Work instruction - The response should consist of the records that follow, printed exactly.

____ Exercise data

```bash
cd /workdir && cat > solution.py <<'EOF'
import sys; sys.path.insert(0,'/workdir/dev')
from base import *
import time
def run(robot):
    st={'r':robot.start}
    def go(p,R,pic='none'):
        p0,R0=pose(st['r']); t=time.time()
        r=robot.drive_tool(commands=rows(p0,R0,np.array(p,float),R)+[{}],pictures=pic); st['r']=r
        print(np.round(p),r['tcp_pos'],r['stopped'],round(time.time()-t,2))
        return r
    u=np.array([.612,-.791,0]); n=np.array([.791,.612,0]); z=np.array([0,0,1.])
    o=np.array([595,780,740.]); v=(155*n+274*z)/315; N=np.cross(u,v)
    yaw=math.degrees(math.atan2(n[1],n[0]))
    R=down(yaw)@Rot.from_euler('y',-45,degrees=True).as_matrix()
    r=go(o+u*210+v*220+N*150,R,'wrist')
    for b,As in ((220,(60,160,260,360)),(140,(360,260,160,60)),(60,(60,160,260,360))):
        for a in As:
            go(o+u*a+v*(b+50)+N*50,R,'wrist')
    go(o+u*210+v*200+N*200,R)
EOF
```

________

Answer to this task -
```bash
cd /workdir && cat > solution.py <<'EOF'
import sys; sys.path.insert(0,'/workdir/dev')
from base import *
import time
def run(robot):
    st={'r':robot.start}
    def go(p,R,pic='none'):
        p0,R0=pose(st['r']); t=time.time()
        r=robot.drive_tool(commands=rows(p0,R0,np.array(p,float),R)+[{}],pictures=pic); st['r']=r
        print(np.round(p),r['tcp_pos'],r['stopped'],round(time.time()-t,2))
        return r
    u=np.array([.612,-.791,0]); n=np.array([.791,.612,0]); z=np.array([0,0,1.])
    o=np.array([595,780,740.]); v=(155*n+274*z)/315; N=np.cross(u,v)
    yaw=math.degrees(math.atan2(n[1],n[0]))
    R=down(yaw)@Rot.from_euler('y',-45,degrees=True).as_matrix()
    r=go(o+u*210+v*220+N*150,R,'wrist')
    for b,As in ((220,(60,160,260,360)),(140,(360,260,160,60)),(60,(60,160,260,360))):
        for a in As:
            go(o+u*a+v*(b+50)+N*50,R,'wrist')
    go(o+u*210+v*200+N*200,R)
EOF
```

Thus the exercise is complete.